And this event was evidently in honor of another leftist, Kathy Griffin, the so-called comedian.
I say so-called because it's, well, I guess I have laughed a few times at her jokes about being on the fourth rate list and so on.
But it's basically one joke.
I mean, her whole career is one joke.
And now her whole career is a joke.
But anyway, they were having this cocktail party at this salon in New York.
And E. Jean Carroll was there.
And Conway goes, you got to sue Trump.
And she's like, how am I going to sue Trump?
The statute of limitations has passed.
And Conway goes, well, sue him for defamation.
So here's a lawyer saying you can't sue him for rape.
That's already passed.
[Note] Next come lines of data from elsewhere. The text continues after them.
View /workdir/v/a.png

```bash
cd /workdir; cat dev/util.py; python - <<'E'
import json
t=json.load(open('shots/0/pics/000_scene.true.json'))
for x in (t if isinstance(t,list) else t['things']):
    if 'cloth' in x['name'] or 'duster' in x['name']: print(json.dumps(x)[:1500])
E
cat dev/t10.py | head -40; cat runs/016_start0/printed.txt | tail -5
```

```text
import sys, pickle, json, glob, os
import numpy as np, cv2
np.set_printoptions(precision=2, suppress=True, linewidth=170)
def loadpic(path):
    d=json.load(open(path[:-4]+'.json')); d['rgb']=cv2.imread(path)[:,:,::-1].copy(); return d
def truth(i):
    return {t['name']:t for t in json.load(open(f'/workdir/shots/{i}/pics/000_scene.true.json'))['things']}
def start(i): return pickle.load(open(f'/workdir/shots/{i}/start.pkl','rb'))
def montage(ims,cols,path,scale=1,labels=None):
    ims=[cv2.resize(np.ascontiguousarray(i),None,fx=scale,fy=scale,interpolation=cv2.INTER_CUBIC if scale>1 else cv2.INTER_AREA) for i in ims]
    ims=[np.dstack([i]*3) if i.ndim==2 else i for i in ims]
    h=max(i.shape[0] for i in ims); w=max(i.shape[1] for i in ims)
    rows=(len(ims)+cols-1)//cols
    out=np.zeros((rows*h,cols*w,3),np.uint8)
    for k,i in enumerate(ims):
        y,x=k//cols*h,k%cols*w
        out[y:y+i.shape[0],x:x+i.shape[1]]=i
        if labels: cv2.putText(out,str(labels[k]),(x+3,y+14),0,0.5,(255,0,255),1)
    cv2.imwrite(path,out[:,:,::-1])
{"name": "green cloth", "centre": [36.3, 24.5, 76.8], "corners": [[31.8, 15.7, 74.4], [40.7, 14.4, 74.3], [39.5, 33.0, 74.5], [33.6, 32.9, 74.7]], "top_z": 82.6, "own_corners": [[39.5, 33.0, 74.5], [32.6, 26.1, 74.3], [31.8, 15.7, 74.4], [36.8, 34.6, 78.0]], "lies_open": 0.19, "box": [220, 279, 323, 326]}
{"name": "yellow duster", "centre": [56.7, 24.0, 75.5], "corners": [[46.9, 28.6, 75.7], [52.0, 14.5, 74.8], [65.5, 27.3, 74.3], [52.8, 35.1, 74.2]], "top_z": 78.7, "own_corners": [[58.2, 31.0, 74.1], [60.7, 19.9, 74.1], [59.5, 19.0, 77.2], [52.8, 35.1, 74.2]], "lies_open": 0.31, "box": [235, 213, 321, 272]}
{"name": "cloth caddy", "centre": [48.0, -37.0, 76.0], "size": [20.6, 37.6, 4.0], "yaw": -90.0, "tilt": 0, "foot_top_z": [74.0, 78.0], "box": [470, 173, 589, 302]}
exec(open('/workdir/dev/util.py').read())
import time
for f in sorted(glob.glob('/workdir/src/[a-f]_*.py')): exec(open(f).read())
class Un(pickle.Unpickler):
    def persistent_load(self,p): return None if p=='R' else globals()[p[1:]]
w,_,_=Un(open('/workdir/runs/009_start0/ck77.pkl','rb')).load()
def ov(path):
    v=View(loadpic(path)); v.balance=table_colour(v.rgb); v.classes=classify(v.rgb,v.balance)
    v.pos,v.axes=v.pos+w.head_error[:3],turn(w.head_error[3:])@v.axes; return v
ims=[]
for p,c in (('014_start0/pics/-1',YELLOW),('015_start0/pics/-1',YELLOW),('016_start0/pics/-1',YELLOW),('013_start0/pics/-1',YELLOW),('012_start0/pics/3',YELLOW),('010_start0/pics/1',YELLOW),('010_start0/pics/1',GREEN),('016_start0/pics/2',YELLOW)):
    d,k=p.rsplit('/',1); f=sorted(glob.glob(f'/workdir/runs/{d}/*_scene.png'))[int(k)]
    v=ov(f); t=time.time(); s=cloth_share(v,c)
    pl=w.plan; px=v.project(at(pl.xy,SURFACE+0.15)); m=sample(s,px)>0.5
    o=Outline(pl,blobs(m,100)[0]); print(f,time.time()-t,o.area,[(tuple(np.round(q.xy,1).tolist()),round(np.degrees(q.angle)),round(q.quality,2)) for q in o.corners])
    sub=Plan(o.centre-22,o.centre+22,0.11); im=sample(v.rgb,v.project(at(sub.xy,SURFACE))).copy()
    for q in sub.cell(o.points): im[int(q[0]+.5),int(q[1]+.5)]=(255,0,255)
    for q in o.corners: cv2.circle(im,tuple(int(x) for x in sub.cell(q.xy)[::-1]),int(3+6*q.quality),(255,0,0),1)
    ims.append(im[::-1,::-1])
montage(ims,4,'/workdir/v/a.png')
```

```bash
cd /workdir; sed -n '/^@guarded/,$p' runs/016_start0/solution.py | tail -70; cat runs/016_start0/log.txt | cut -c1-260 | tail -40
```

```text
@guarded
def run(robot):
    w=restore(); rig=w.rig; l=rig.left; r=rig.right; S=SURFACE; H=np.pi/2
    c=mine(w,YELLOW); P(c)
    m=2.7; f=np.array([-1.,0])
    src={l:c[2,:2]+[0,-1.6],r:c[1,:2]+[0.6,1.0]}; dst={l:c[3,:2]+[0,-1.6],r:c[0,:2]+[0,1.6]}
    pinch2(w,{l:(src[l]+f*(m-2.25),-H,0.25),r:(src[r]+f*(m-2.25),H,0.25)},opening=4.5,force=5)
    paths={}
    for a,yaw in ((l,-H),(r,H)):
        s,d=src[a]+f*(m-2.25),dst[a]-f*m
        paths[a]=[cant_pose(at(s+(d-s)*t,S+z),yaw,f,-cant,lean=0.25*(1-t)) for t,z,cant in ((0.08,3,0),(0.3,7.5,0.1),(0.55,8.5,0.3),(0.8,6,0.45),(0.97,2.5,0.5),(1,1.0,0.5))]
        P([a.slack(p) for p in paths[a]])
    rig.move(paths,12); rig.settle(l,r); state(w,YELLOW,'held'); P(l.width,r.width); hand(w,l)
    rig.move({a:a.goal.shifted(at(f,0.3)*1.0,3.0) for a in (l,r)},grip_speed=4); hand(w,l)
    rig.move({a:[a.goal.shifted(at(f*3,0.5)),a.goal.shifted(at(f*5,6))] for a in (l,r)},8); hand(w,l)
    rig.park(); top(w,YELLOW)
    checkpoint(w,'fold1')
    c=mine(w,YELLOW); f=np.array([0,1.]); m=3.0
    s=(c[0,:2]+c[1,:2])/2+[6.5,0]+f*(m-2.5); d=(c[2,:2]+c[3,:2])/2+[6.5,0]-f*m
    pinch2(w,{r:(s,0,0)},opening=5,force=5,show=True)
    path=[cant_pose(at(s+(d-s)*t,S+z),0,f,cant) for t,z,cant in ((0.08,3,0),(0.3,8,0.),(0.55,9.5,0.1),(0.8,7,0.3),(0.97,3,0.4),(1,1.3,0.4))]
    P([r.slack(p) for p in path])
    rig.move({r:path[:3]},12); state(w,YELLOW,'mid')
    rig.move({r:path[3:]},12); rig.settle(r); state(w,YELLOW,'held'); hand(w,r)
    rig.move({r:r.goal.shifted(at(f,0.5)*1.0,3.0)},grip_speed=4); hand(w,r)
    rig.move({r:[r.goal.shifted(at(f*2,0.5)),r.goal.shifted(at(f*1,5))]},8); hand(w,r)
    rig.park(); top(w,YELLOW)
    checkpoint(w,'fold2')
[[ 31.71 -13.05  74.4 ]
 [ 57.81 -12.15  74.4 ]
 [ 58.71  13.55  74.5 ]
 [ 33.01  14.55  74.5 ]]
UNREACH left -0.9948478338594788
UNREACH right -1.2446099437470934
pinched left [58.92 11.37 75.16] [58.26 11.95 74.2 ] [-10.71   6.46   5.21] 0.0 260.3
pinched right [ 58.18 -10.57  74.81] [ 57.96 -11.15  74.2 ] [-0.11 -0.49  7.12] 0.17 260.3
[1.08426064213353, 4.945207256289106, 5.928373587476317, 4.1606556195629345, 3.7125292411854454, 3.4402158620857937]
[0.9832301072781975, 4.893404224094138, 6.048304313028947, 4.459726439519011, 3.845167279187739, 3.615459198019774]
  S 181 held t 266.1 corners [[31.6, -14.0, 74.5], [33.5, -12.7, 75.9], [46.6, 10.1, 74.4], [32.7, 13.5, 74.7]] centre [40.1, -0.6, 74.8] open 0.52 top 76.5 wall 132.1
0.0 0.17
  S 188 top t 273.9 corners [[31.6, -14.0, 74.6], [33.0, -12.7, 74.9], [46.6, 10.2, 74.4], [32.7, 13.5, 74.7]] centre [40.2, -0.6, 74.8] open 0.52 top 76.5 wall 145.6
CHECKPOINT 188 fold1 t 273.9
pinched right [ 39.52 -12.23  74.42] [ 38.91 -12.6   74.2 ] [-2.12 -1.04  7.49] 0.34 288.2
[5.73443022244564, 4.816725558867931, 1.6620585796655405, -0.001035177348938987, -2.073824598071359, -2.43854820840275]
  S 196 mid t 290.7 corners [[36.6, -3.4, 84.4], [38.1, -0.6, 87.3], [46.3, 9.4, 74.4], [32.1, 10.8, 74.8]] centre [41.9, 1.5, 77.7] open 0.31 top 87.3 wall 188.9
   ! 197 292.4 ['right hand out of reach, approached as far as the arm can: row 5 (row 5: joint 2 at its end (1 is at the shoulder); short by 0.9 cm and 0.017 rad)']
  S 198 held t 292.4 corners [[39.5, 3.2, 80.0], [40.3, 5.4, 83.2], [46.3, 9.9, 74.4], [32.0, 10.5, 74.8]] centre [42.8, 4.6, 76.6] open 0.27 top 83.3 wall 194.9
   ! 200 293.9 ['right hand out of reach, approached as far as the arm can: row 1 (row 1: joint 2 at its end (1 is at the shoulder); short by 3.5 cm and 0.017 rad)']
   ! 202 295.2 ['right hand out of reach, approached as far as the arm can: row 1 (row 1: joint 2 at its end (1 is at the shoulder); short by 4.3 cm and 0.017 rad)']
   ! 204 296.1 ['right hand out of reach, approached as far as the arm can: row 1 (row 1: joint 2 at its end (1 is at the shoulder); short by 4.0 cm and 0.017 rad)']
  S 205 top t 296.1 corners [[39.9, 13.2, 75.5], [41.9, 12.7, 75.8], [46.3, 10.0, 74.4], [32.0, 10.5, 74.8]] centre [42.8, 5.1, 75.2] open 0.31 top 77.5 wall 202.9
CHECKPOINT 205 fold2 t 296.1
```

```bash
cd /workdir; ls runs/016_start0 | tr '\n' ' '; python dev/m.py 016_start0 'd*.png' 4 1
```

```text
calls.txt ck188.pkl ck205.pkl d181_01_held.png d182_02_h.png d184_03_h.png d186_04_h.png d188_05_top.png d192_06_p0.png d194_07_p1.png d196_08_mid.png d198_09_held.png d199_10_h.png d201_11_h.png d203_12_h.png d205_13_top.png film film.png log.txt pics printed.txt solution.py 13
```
But if you sue him for defamation because Trump made some Trumpian comments to the effect that she's not my type and so on.
So, you can use the defamation case to sort of retry the rape case.
And moreover, says Conway, I know somebody who will take this case.
He referred E. Jean Carroll to a lawyer.
This is another left-winger, a woman named Roberta Kaplan, who has represented a bunch of the Me Too cases.
So, this is the left kind of ganging up here and deciding, you know what, this is a way to create a circus.
They know that the media will jump on it as the media, in fact, is And then finally, the last piece of the puzzle, a tech billionaire, Reid Hoffman, one of the founders of LinkedIn, I believe, he steps in and begins to bankroll the E. Jean Carroll case.
In fact, this is something that she had been apparently either lying about or disguising, implying that she was funding her own case.
But now it's emerged, and it's emerged in a deposition that Reid Hoffman is the one paying, at least paying part of the costs.
E. Jean Carroll, by the way, went on Anderson Cooper's show in 2019 and was asked about whether or not she suffered as a result of this so-called attack from Trump.
And I'm now quoting her.
I didn't suffer, Anderson.
I did not suffer. I did not lose my job.
I wasn't beaten. And at another point, in a rather creepy way, she begins to talk about how even the concept of rape is kind of intriguing.
It's kind of exciting. I mean, Anderson Cooper, you can see, is visibly uncomfortable with her using that kind of rhetoric.
So this is a very strange individual.
And... I don't really see this case.
I don't know where it's going to go.
I've seen some indications that the judge is very biased against Trump.
That's not exactly a big surprise.
So this is the backstory of how this case came to be, a case that seems to have far more to do with anti-Trump politics than it has to do with any of the issues that are being raised, so-called on the merits.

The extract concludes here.